Vous avez certainement déjà consulté le profil de risque de vos placements. Une échelle de 1 à 7, quelques mentions sur la volatilité, peut-être un graphique montrant les variations historiques. Ces indicateurs vous donnent une idée abstraite du risque. Mais ils ne répondent pas à la question qui compte vraiment : combien puis-je perdre, concrètement, si les marchés se retournent ?
C'est précisément ce que mesure le drawdown. Cette métrique de risque calcule la perte maximale subie entre un point haut et un point bas de votre portefeuille d'investissement. Autrement dit, elle vous dit ce que vous auriez perdu si vous aviez investi au pire moment et vendu au pire moment. Pour un investisseur, c'est l'information la plus concrète qui soit.
Pourtant, le drawdown reste curieusement absent de la plupart des communications financières. Les gérants préfèrent parler de volatilité, les conseillers mettent en avant les performances moyennes, et les notices réglementaires noient le risque réel dans des formulations techniques. Résultat : vous construisez votre patrimoine avec une vision partielle du risque que vous prenez réellement.
Ce que le drawdown révèle (et que la volatilité cache)
La volatilité est la métrique de risque la plus utilisée en finance. Elle mesure l'ampleur des variations d'un actif autour de sa moyenne. Une volatilité de 15 % signifie que le prix fluctue généralement dans une fourchette de ±15 % autour de sa tendance centrale. C'est mathématiquement élégant, facile à calculer, et cela permet de comparer différents actifs.

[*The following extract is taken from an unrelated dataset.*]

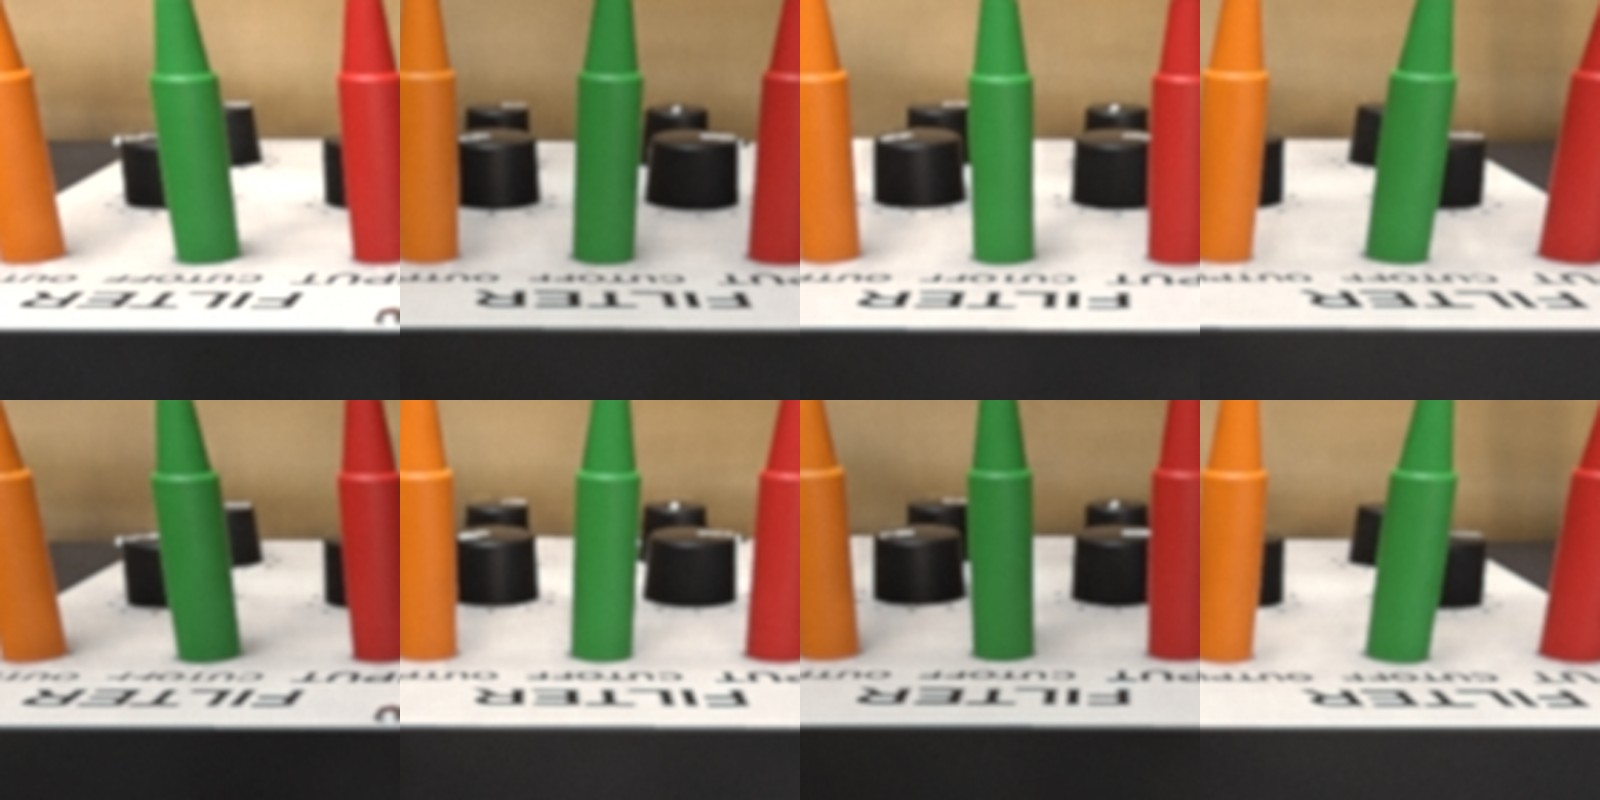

Le problème, c'est que la volatilité traite de la même manière les hausses et les baisses. Un actif qui monte de 20 % puis redescend de 10 % est considéré comme aussi volatil qu'un actif qui baisse de 20 % puis remonte de 10 %. Or, en tant qu'investisseur, vous ne vivez pas ces deux scénarios de la même façon. La baisse de 20 % vous fait perdre de l'argent. La hausse de 20 % vous en fait gagner. Ce n'est pas symétrique.
Le drawdown, lui, se concentre uniquement sur les pertes. Il mesure la distance entre le sommet atteint par votre portefeuille et le point le plus bas qui a suivi. Prenons un exemple concret. Vous investissez 100 000 € en janvier 2020. Votre portefeuille monte à 115 000 € en février, puis s'effondre à 85 000 € en mars lors du choc Covid. Le drawdown est de 26 % (calculé depuis le plus haut à 115 000 €, pas depuis votre investissement initial). C'est cette chute de 30 000 € que vous avez réellement vécue. C'est elle qui vous a fait hésiter, perdre le sommeil, peut-être vendre au plus mal.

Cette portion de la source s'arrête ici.